CONTRA LAS TRABAS DEL CRECIMIENTO

Necesaria revaluación de la política peruana

Por Raúl Ferrero C. Jurista

La economía del país sigue creciendo a tasas del 7% y 8% anuales. Esto es excelente. Ese crecimiento bien administrado nos debería llevar a alcanzar el desarrollo, siempre que se tomen las medidas gubernamentales adecuadas.

Sin embargo, quienes tienen que tomar las decisiones manifiestan sentirse maniatados por la maraña de procedimientos burocráticos que deben seguir para que las cosas marchen.

Peor aún, tienen que asegurarse de cumplir una gran cantidad de regulaciones para evitar ser pasibles de la responsabilidad que los pueda llevar a verse obligados a responder por esos actos ante la administración de justicia.

Esto llega al punto que los altos funcionarios muchas veces prefieren no tomar decisiones para luego no tener que responder ante las denuncias que se les puedan formular por haber actuado.

Por ello es que vemos permanentemente que muchos funcionarios públicos prefieren no tomar acción alguna, lo que lleva a la virtual paralización que está afectando a muchas de las actividades y sectores del Estado.

Tanto es así que el Estado no se siente capaz ni siquiera para comprar patrulleros, ambulancias, pertrechos ni municiones, que al país le resultan indispensables. Los procedimientos son tan complicados y engorrosos que al final la solución fácil resulta ser simplemente anular las licitaciones para evitarse problemas posteriores.

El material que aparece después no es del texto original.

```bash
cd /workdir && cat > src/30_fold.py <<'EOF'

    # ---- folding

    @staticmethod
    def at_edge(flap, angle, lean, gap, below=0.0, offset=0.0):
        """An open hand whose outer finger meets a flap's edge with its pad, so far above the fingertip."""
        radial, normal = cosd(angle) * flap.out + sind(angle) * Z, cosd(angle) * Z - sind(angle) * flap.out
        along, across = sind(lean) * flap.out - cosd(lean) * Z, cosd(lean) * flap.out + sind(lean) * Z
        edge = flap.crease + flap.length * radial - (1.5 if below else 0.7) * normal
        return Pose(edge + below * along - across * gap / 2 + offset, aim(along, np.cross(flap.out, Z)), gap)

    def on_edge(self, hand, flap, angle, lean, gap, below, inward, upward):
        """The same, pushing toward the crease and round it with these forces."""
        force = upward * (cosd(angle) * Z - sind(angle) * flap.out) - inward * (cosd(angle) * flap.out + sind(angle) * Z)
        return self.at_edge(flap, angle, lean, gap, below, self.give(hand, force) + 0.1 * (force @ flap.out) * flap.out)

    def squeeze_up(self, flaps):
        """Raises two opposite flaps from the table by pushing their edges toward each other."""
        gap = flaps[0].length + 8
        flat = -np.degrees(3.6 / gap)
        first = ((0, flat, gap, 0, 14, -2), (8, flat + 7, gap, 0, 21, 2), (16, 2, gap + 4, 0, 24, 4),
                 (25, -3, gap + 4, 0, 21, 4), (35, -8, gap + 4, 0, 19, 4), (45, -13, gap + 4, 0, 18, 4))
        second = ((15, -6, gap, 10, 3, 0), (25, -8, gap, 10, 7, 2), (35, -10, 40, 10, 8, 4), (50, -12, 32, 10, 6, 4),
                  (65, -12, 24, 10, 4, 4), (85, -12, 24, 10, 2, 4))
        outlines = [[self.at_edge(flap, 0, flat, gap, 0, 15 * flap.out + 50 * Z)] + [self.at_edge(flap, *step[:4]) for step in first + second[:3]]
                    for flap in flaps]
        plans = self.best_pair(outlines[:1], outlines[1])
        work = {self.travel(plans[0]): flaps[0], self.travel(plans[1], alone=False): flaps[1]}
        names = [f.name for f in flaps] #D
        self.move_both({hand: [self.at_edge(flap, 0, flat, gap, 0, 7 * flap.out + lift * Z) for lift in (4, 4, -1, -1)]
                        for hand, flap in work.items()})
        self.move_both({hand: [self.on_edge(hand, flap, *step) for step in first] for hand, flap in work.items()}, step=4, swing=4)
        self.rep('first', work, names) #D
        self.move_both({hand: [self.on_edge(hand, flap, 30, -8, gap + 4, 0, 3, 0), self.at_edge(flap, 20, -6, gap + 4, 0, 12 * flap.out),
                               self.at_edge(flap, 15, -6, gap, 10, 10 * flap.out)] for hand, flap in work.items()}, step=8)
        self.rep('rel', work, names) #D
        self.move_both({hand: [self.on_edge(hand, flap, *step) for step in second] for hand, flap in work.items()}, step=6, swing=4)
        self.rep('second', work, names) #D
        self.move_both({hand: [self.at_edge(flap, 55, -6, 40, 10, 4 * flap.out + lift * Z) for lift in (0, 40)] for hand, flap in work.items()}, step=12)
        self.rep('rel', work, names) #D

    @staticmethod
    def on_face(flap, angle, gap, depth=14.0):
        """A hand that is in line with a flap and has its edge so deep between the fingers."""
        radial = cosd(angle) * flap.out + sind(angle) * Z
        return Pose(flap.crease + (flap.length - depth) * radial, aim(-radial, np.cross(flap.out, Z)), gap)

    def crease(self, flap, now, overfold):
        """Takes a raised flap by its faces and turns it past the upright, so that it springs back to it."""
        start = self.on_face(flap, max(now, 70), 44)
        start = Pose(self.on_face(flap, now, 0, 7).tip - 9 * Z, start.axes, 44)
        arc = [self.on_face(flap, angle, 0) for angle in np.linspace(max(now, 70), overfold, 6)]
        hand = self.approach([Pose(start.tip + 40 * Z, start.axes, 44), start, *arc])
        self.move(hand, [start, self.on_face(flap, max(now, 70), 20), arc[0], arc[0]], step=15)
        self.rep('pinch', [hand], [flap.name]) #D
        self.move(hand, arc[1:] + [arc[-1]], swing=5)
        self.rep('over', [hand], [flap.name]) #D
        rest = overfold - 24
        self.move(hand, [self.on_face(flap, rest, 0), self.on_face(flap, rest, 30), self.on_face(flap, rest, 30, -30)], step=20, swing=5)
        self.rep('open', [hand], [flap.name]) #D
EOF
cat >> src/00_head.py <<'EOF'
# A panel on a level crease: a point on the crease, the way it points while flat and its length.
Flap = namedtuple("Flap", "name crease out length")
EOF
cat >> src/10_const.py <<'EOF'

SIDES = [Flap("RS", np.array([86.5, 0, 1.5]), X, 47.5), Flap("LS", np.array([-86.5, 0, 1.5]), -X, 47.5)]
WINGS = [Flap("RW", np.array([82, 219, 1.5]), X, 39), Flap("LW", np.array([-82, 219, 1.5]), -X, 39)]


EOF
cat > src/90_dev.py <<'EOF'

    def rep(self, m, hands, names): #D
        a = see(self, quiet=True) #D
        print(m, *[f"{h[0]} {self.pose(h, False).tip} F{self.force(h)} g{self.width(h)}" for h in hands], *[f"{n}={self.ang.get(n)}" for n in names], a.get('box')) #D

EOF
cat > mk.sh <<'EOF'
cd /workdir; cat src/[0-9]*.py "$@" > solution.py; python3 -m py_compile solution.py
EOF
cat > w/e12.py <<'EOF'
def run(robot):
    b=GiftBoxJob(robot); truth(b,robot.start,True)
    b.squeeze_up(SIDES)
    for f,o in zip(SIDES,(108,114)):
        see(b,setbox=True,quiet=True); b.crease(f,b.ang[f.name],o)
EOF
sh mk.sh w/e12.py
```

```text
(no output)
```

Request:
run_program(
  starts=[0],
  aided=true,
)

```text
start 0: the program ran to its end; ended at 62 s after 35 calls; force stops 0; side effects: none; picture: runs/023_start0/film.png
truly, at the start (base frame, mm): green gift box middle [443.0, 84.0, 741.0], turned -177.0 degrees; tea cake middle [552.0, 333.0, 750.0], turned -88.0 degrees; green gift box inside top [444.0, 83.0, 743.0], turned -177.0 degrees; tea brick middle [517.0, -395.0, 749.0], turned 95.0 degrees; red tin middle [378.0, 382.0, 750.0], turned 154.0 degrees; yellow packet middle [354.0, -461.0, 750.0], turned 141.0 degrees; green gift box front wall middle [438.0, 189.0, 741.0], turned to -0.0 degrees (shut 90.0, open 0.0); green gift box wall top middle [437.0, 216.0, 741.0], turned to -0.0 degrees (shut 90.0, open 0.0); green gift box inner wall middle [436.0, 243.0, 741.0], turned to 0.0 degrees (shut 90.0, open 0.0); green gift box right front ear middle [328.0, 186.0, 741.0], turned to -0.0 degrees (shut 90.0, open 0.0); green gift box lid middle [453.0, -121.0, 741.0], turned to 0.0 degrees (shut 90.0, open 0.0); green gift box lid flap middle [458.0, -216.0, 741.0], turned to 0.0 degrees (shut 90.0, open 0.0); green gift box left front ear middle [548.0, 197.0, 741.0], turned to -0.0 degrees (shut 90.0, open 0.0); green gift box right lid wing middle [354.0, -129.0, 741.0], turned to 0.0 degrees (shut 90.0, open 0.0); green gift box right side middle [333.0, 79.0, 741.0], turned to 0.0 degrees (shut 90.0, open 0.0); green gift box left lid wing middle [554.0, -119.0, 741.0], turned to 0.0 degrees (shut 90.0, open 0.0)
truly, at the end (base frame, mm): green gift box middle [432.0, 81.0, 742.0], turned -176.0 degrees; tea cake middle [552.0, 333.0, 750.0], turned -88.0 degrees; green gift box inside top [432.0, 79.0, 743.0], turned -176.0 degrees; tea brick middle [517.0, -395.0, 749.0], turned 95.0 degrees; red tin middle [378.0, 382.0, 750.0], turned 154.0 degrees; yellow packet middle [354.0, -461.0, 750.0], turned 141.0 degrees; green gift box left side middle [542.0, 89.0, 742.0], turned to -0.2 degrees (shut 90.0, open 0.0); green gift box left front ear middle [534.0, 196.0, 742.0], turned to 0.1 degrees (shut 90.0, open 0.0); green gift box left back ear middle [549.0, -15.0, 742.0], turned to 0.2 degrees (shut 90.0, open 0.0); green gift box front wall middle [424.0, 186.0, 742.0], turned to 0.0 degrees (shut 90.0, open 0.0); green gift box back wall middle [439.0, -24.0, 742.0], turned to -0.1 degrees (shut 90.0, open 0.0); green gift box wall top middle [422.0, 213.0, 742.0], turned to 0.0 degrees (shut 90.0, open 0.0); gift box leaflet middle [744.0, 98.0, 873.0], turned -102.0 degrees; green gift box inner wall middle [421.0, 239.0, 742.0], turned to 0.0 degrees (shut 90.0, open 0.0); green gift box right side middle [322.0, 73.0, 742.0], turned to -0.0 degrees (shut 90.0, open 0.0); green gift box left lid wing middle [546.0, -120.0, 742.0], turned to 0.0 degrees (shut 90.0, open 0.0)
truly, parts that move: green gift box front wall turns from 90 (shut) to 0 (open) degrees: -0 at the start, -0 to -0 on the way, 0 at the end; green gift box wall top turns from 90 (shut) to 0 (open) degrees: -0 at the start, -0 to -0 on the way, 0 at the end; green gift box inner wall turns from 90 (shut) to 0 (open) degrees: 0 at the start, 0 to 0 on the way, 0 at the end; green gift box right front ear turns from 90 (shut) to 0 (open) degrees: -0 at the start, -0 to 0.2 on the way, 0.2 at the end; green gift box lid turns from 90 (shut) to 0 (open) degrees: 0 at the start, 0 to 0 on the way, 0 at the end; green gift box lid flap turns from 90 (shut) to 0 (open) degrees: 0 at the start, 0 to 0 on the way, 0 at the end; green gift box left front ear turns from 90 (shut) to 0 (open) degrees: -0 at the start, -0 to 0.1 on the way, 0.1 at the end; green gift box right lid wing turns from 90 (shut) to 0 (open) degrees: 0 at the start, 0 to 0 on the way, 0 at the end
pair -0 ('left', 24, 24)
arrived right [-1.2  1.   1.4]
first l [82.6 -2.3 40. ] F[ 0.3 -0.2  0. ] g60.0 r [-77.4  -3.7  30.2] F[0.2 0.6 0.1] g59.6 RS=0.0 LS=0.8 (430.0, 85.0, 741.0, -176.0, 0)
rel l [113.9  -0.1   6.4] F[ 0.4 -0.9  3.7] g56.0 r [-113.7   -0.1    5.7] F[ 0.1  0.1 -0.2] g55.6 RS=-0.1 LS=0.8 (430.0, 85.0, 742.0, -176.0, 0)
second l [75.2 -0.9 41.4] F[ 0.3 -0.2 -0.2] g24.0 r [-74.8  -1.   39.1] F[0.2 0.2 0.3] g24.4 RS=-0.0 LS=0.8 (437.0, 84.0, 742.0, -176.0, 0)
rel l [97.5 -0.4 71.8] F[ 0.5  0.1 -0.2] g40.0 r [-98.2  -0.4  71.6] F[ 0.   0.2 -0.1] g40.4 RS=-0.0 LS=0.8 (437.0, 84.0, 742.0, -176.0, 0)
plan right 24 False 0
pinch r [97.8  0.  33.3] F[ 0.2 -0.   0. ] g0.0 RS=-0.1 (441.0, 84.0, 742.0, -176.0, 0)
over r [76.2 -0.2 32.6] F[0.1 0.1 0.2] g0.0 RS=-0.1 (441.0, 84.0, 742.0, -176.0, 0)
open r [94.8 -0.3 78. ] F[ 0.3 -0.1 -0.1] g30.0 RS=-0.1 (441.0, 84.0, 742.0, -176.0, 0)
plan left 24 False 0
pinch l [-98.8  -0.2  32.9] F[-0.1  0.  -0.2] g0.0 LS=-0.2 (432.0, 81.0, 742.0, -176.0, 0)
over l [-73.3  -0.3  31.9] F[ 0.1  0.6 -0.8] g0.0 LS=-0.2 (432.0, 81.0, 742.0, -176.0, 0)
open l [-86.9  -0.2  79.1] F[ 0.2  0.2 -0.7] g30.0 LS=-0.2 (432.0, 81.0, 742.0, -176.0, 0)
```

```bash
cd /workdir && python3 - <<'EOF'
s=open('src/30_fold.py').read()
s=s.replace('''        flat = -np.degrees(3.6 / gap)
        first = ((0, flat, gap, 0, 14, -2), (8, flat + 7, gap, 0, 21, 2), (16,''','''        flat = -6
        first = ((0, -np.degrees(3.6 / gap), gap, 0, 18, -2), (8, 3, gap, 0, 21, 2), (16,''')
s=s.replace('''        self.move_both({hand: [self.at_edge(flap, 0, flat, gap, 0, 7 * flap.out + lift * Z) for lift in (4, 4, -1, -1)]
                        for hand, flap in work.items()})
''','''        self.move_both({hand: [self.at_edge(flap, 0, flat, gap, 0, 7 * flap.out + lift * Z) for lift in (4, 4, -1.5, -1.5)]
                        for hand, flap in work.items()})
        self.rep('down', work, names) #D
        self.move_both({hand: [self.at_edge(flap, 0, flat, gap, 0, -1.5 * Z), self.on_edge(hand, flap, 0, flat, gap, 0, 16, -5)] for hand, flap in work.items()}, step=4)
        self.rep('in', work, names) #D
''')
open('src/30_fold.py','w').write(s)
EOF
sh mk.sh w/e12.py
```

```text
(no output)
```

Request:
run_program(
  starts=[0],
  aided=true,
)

Entonces, nos preguntamos: ¿Dónde quedan las necesidades del país? ¿Permanentemente postergadas?

Resulta que hoy debemos agregar al inmenso problema de la insuficiente capacidad de gestión del sector público, el del tema de los funcionarios a quienes se les hace difícil asumir responsabilidades, lo que está afectando severamente el desempeño del Estado, que es el encargado de proveer los servicios fundamentales de educación, salud, justicia, seguridad social, seguridad ciudadana, etc.

A lo dicho, es preciso mostrar inquietud por la forma como se viene devaluando la actividad política que es la conductora del desempeño del Estado.

La aversión de mucha gente valiosa hacia la política llama a preocupación. Recientemente hemos visto cómo algunos directores de Forsur han renunciado de inmediato cuando se les dijo que tendrían la calidad de funcionarios públicos.

Cada vez es más pobre la opinión de la población sobre quienes desempeñan cargos públicos, fuera de resultar injusta en numerosos casos, esta constatación resulta muy peligrosa. Es preciso que se revalúe la actividad pública. Ello exige también que quienes la ejercen cuiden mejor su comportamiento y tomen las cosas con la seriedad que corresponde.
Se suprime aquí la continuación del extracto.